The Iron Age Farm

Iron Age Farm at Ullandhaug – A glimpse of everyday life in Norway 1500 years ago

  • Bilde av utsikt over Jernaldergarden.
  • Bilde av detalj på ett av langhusene på Jernaldergarden
  • Bilde av inngang til ett av langhusene på Jernaldergarden.
  • Sheep
  • Bow and arrow.
  • Iron Age bread.

The Iron Age Farm at Ullandhaug is a reconstructed farmstead from the Migration Period, circa 350-550 AD.

It is located at the top of Ullandhaug, 3 km from the centre of Stavanger, and it affords a fantastic view of North Jæren and of Hafrsfjord where King Harald Fairhair fought the battle that united Norway into one kingdom around 900 AD.

An archaeological excavation of the farmstead was carried out in 1967-68.
The reconstructed farm buildings were later erected on their original sites.

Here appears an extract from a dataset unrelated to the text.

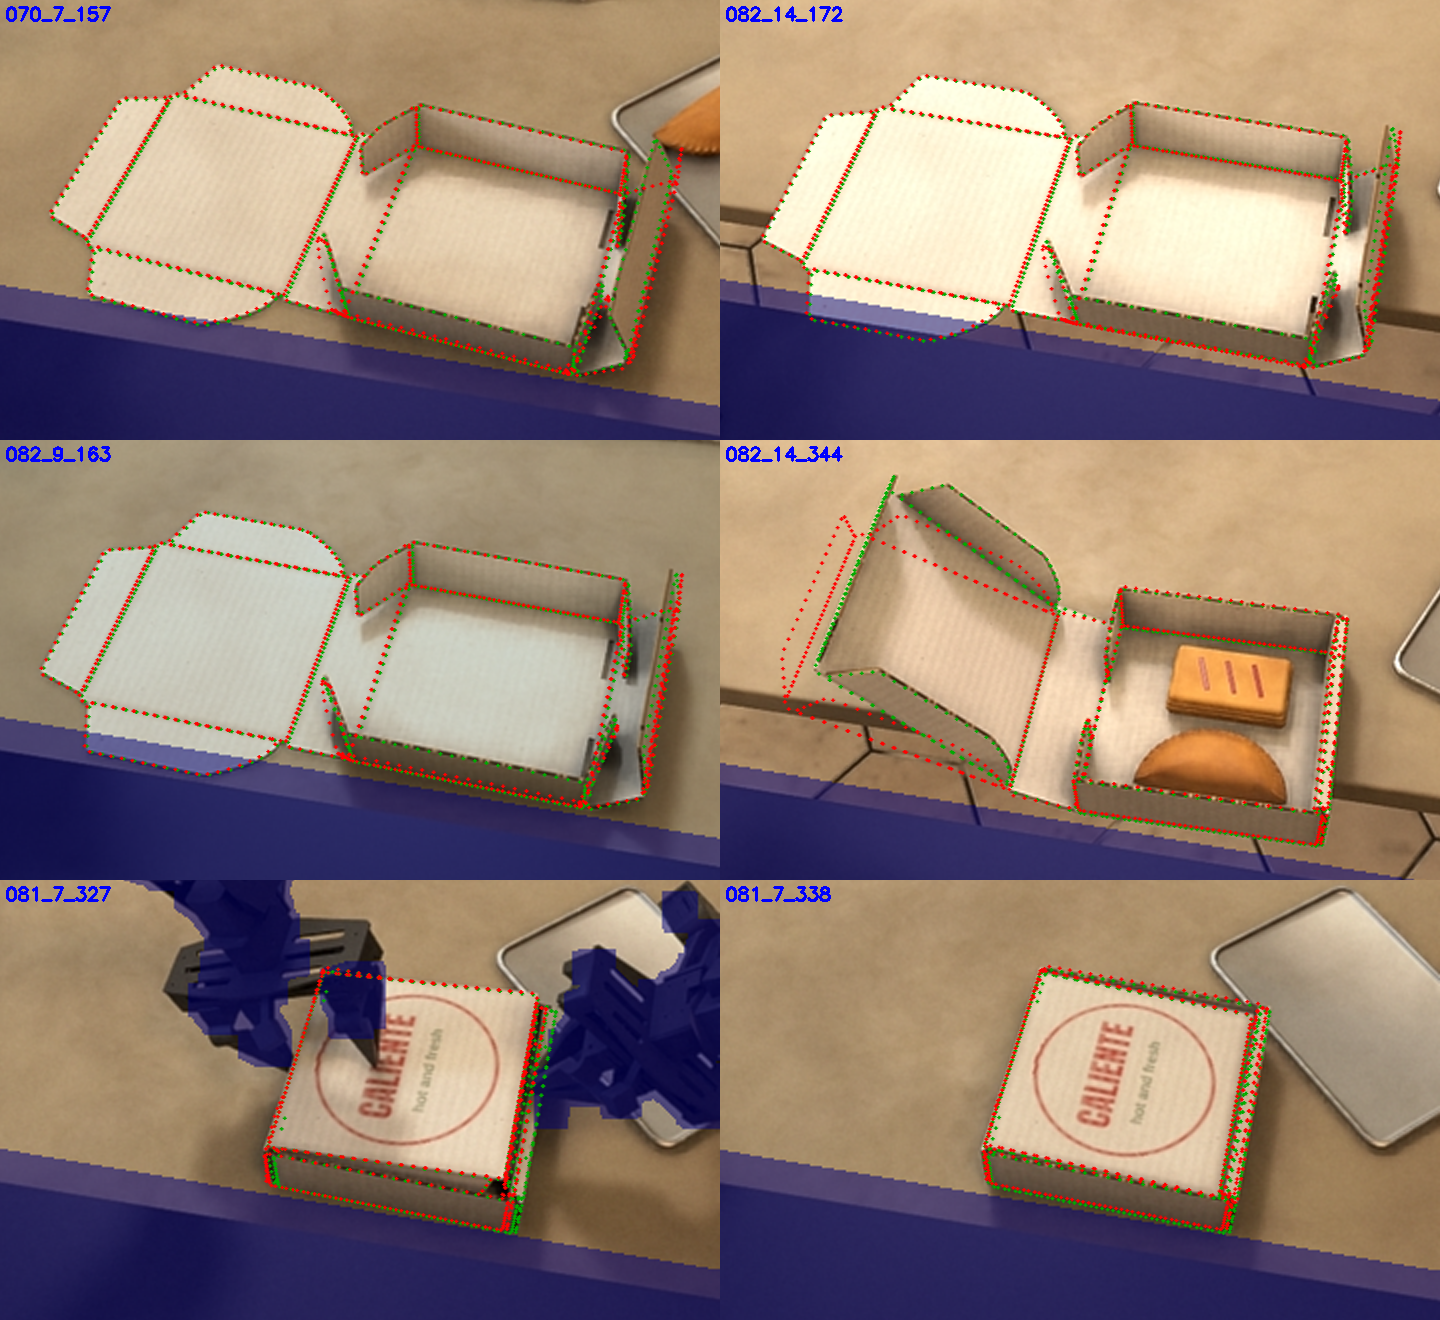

The farmstead consists of two longhouses, a smaller building, wells, stone fences and burial mounds, positioned as they were 1500 years ago.
Dressed in the style of the time, the mistress and men in the family demonstrate and describe day-to-day life in the Iron Age and provide information about the archaeological excavations and all the ancient relics in the area.

Children can try their hand at making fire with a fire-steel and flint or at spinning woollen yarn on a spindle.